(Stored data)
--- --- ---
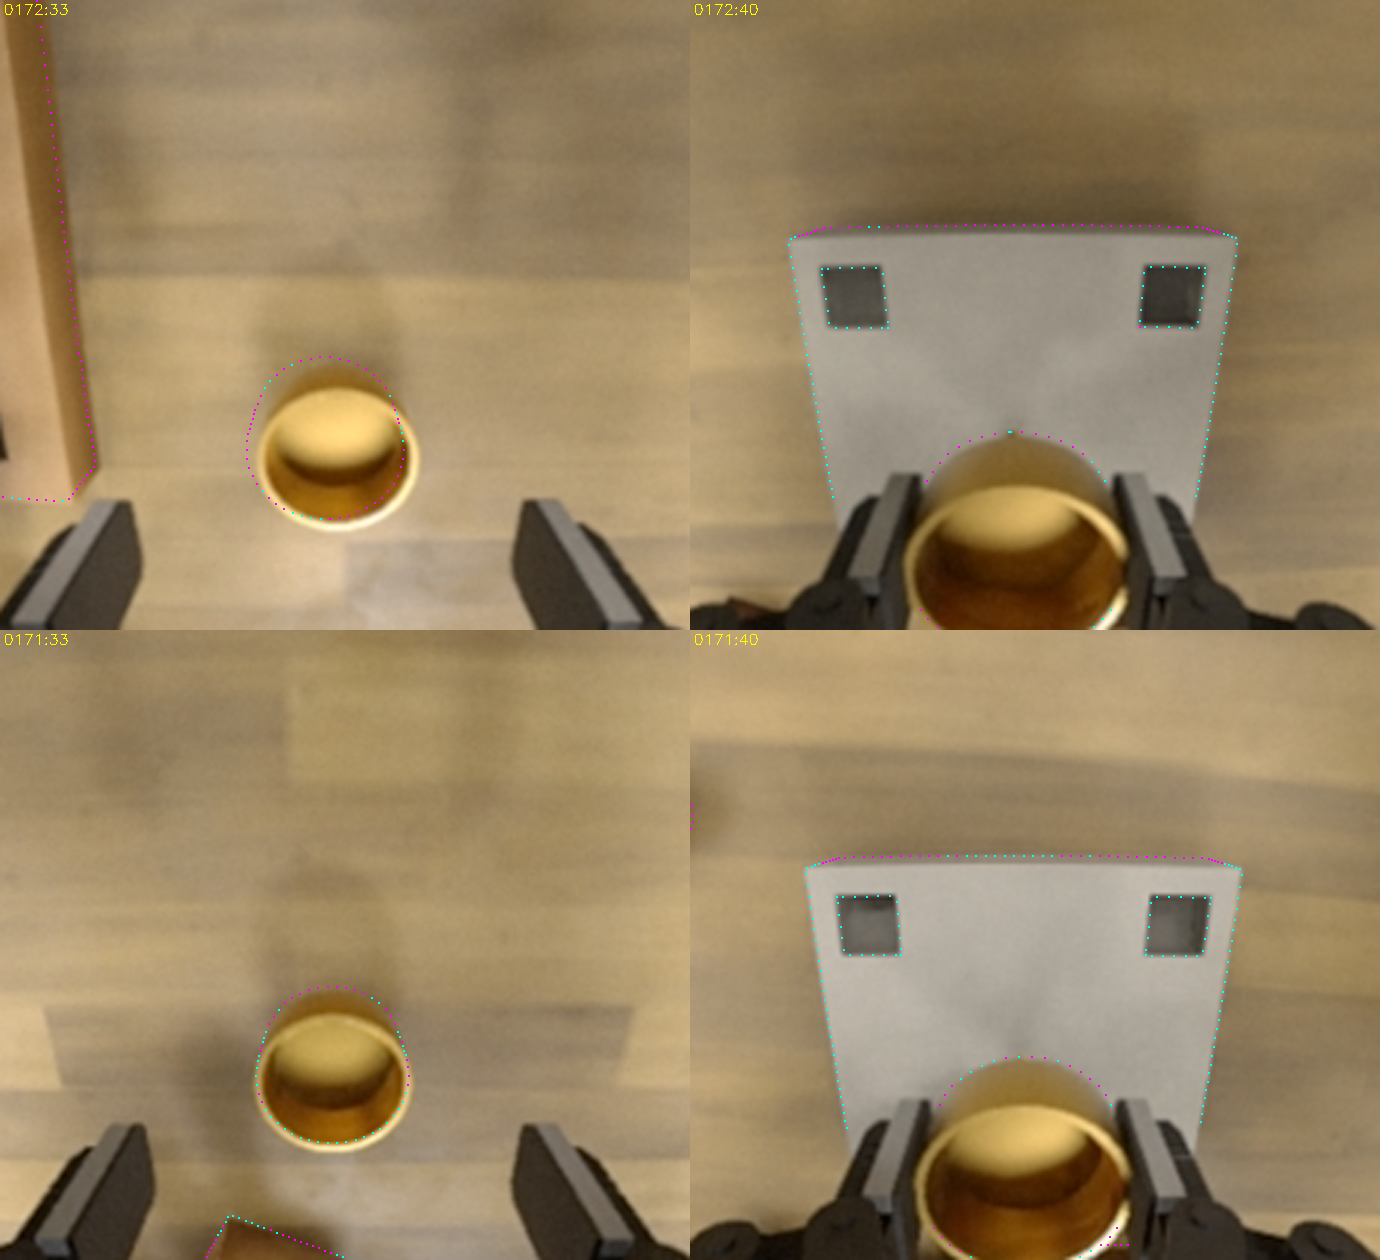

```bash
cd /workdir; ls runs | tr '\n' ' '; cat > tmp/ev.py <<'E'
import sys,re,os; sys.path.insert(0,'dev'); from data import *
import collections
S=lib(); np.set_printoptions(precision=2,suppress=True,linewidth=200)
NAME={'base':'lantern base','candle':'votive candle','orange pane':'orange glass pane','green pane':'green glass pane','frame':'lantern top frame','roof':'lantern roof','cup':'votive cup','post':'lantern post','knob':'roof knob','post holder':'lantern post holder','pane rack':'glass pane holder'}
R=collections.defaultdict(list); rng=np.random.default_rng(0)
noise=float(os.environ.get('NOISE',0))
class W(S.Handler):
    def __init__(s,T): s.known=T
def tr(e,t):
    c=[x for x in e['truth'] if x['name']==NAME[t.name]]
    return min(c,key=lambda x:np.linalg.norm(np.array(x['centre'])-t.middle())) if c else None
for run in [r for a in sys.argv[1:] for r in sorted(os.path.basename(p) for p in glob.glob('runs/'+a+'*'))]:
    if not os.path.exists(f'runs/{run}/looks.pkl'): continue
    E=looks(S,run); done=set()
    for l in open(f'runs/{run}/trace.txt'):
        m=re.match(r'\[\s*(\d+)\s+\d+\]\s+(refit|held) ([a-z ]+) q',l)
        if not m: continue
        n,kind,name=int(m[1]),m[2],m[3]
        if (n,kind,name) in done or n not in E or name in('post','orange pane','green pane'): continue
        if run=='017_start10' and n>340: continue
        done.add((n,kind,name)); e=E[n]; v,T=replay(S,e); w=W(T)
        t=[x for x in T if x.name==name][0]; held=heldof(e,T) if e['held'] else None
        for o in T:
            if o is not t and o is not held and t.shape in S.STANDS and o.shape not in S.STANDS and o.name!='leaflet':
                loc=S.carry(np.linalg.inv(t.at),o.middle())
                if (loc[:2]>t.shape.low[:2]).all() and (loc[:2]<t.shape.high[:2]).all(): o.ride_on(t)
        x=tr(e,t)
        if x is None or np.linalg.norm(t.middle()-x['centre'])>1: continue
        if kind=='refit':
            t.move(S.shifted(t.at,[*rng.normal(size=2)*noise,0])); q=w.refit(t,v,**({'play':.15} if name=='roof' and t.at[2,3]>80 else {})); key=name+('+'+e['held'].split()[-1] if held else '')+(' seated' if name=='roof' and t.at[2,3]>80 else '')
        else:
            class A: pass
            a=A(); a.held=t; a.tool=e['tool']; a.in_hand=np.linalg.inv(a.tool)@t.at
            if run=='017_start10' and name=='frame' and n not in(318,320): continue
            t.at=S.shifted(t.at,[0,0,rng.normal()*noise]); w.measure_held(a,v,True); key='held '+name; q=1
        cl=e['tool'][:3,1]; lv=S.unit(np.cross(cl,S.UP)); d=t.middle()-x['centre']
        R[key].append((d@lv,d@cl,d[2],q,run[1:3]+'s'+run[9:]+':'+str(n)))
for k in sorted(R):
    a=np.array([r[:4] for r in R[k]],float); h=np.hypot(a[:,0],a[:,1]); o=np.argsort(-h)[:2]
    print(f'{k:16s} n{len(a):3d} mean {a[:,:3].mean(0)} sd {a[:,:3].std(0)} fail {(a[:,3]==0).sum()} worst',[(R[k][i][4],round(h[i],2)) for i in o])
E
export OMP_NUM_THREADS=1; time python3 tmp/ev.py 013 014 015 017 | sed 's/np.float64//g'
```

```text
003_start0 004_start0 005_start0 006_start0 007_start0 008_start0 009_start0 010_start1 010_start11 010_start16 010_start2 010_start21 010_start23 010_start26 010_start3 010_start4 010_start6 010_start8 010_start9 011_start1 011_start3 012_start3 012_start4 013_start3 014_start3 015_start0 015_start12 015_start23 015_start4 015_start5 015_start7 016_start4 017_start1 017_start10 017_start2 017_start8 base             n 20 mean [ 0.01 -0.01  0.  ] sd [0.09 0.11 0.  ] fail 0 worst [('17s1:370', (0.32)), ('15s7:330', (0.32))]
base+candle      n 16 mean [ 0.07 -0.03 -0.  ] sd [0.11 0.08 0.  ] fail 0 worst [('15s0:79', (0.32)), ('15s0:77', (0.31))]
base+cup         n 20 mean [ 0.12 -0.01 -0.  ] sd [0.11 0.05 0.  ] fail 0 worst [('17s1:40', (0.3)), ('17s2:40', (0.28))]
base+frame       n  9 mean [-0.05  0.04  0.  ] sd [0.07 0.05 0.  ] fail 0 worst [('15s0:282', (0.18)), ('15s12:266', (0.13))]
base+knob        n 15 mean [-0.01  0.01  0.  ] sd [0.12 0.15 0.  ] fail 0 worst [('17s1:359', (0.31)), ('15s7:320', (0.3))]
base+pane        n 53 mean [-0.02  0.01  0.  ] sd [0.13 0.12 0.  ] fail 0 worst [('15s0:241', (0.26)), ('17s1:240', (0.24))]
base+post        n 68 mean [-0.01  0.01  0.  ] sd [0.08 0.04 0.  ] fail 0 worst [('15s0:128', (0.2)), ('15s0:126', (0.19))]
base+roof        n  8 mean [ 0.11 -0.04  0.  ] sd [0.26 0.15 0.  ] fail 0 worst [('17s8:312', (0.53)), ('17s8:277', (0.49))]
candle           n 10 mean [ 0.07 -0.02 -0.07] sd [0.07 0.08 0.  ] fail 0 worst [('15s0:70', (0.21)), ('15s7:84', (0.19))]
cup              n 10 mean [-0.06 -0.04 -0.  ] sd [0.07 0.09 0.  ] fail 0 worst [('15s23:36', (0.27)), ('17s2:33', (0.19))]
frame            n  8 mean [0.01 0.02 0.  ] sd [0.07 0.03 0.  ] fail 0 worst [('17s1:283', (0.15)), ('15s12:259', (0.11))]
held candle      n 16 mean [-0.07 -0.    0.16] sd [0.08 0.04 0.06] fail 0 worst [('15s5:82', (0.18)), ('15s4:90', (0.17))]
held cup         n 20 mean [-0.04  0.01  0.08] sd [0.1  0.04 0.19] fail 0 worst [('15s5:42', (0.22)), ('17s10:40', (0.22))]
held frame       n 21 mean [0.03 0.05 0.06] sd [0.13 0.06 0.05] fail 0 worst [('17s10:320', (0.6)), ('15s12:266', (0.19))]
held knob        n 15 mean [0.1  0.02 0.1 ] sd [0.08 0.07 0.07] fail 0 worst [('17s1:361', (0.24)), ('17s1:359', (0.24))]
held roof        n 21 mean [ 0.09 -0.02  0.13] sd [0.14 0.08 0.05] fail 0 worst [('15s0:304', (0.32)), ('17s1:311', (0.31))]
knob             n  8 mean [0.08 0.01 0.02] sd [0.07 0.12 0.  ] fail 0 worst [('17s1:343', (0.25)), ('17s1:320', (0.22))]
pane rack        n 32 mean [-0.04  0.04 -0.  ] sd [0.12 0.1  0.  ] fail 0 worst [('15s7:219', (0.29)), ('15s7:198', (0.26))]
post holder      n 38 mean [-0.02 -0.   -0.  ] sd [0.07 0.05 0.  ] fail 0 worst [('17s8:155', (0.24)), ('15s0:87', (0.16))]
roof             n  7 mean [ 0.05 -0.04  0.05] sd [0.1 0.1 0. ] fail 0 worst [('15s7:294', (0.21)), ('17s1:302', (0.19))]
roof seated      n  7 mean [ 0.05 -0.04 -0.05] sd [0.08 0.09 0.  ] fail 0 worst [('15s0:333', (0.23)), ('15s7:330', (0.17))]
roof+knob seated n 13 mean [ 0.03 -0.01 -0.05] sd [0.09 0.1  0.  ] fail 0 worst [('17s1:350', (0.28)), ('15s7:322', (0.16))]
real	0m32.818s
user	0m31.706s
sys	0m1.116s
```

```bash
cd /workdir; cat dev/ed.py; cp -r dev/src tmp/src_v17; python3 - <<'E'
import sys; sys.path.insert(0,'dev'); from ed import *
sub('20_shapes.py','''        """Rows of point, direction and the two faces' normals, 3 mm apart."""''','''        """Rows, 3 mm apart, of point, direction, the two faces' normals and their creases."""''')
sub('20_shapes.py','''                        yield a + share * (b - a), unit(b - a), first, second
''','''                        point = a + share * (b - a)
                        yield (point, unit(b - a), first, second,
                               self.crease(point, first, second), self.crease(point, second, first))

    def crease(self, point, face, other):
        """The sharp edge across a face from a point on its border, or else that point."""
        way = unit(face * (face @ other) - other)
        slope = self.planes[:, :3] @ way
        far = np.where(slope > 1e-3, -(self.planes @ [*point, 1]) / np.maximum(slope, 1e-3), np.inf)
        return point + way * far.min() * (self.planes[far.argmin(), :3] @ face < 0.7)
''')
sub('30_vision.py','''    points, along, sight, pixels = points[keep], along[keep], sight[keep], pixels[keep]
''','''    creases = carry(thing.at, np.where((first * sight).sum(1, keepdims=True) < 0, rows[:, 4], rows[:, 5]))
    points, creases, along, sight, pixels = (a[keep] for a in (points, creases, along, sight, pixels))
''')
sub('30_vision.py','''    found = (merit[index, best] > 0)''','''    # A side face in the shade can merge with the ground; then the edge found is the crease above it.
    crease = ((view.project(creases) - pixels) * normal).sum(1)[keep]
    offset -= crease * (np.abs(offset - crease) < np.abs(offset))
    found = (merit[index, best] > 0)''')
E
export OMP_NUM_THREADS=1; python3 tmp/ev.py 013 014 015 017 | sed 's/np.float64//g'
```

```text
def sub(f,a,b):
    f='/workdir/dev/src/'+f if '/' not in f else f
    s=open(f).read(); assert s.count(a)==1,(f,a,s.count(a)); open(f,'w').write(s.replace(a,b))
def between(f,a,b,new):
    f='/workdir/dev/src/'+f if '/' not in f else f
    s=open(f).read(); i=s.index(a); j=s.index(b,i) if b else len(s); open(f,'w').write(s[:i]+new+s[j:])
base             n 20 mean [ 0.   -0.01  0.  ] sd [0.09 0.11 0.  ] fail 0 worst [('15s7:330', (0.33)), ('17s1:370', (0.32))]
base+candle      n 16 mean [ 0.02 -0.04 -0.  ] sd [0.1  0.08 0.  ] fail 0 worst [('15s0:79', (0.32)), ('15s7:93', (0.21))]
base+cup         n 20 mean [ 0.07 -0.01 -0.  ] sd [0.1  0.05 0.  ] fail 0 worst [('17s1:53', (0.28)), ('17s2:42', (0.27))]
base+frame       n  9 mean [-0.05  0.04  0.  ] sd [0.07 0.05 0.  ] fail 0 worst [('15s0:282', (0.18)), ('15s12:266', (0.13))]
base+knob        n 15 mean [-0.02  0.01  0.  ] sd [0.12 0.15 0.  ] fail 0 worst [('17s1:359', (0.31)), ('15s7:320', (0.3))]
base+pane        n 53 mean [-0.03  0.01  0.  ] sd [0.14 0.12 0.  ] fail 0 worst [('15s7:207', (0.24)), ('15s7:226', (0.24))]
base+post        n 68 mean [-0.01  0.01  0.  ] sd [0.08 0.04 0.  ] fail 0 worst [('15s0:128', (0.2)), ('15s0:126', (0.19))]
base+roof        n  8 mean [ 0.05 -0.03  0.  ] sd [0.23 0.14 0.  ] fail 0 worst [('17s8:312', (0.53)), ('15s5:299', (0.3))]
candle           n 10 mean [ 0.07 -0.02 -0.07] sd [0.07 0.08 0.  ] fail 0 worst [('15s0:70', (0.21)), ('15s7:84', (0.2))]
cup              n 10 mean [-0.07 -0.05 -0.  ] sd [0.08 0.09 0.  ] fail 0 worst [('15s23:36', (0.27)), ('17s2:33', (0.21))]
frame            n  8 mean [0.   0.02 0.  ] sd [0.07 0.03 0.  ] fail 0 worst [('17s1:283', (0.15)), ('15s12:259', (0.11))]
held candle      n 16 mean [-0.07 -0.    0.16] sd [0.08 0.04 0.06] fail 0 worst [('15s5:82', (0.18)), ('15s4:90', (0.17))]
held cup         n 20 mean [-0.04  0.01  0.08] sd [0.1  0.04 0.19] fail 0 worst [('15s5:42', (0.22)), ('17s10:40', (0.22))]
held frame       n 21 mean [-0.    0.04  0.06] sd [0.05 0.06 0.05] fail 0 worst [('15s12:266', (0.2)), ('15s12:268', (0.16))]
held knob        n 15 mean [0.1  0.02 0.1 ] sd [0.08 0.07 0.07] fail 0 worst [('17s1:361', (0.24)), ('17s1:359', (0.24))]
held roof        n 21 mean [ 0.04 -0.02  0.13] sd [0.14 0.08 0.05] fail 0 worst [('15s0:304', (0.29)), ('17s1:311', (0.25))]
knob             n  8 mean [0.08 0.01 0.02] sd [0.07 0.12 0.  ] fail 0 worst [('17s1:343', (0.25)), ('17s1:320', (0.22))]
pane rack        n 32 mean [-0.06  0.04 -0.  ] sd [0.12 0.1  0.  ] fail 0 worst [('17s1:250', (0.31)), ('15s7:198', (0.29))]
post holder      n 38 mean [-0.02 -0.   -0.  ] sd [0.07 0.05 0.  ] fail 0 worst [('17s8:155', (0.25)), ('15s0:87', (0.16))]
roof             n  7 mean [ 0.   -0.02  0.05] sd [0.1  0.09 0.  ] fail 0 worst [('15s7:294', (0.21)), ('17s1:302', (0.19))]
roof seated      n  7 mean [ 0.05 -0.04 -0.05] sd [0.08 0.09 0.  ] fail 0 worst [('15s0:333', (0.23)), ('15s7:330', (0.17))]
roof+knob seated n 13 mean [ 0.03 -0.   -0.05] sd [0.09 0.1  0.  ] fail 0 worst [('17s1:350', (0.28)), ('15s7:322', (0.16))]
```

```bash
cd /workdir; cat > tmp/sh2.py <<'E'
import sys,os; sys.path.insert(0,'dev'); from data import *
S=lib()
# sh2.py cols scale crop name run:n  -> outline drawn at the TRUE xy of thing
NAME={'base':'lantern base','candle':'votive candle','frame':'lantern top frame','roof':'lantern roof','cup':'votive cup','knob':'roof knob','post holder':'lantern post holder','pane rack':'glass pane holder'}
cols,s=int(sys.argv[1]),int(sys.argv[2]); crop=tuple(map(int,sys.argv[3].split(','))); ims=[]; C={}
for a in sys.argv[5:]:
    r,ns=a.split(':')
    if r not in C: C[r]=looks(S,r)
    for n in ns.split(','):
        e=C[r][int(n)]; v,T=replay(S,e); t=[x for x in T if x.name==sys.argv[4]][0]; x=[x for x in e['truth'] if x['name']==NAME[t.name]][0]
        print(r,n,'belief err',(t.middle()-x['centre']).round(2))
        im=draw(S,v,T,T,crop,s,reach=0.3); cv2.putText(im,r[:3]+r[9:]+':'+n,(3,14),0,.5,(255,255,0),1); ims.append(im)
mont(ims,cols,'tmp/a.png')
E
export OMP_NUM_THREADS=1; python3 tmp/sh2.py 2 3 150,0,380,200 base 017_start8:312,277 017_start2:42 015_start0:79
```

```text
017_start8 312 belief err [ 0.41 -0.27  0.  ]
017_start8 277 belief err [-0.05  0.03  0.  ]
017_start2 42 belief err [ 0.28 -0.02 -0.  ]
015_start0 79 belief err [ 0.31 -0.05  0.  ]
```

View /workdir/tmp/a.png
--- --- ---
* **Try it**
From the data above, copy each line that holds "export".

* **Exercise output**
export OMP_NUM_THREADS=1; time python3 tmp/ev.py 013 014 015 017 | sed 's/np.float64//g'
export OMP_NUM_THREADS=1; python3 tmp/ev.py 013 014 015 017 | sed 's/np.float64//g'
export OMP_NUM_THREADS=1; python3 tmp/sh2.py 2 3 150,0,380,200 base 017_start8:312,277 017_start2:42 015_start0:79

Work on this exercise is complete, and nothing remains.